Friday, June 15, 2012

Finding the Point of View

As a writer, one of the first things you have to decide on is Point of View.  Whose point of view will you be writing from?  This isn't as easy as it sounds and takes hours of agonising over before you start on any writing.  I have used first person, multiple first person in that each character is the spokesperson for that chapter, and third person in my various novels.  For me they all have their pros and cons and I can't really tell you which one is the easiest.  You have to look at what you want to say and how best to say it.  Dana Rongione, author of YA novel The Delaware Detectives, shares how she decided on the POV for her novel.

Who's Talking? 
by Dana Rongione
Point of view (POV) is the perspective from which a story is being told. In essence, it is the element that shows us who is telling the story. While there are several different points of view, only a few are widely used. For now, I'd like to focus on first-person since that's what I used in The Delaware Detectives.

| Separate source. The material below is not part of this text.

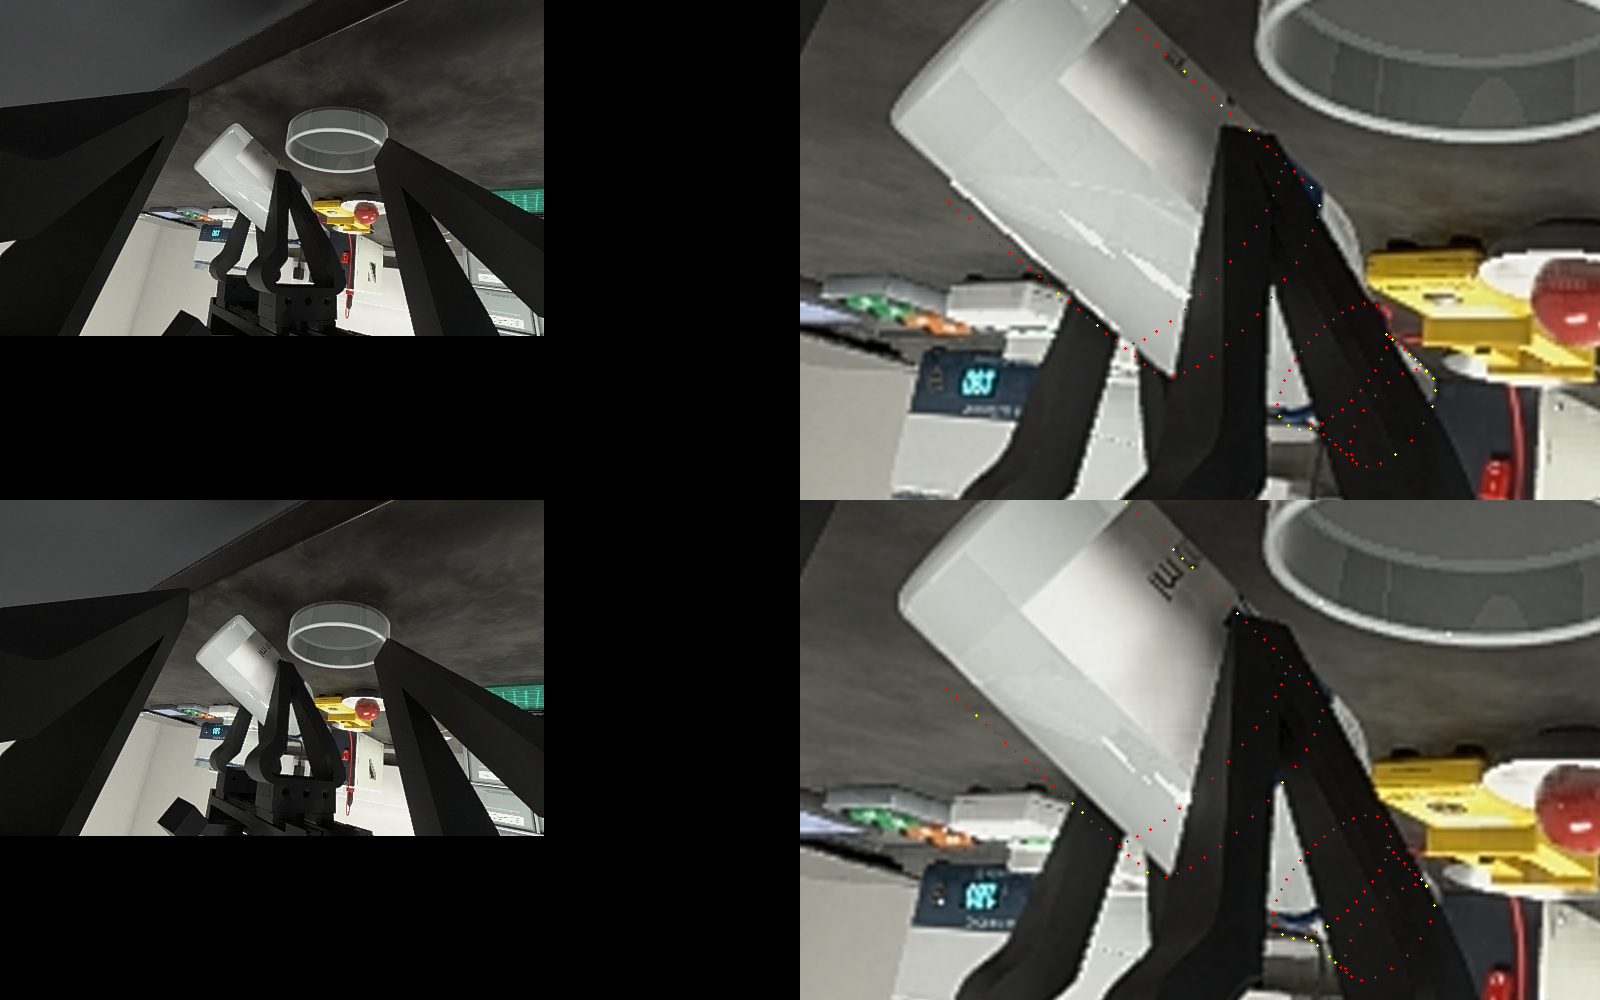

The first person POV uses the pronouns “I” or “we.” In a sense, you (the author) become the character who is telling the story. This is becoming a very popular way to tell a story because it brings the reader directly into the mind of your character, and therefore, into the story itself.

If attempting to write in the first person POV, it is imperative that you know your character inside and out. You must act, speak, and think as your character would. Not only that, but you must notice and pay attention to things that your character would. For example, if my husband and I were to walk into a store, my attention would immediately be drawn to the trendy clothing or adorable knick-knacks. My husband, on the other hand, would go directly to the tools or outdoor equipment, hardly noticing the things he passed along the way. Why? Because we have different interests. Our attention is drawn to things we are interested in. So it must be with your character if you are using this point of view.  (This was fairly easy for me in The Delaware Detectives because my main character is based on my niece, with whom I share many characteristics.)

When using first person POV, since your character is telling the story, that character can only tell what he or she knows. In other words, if your character is in the kitchen, she can't tell you what is going on in the living room unless she can hear or see the action taking place.

For this reason, one of the hardest things to do in the first person POV is to describe your character. If your character can only describe what she sees, personal description is lost. In addition, it is difficult to describe the character's personality without sounding like she's bragging on herself. Fortunately, there are a few ways around this obstacle, and they include:

* Use a mirror (note: this has been overdone)
* Compare the character to another character in the story
* Have another character describe your main character
*Don't describe them – It has recently become acceptable to not describe your POV character at all as long as there is adequate description of the other elements in the story.

The first-person POV is very popular, and so it would be in your best interest to master its usage. Remember, the main key is to know your character and to essentially become that character in the telling of the story.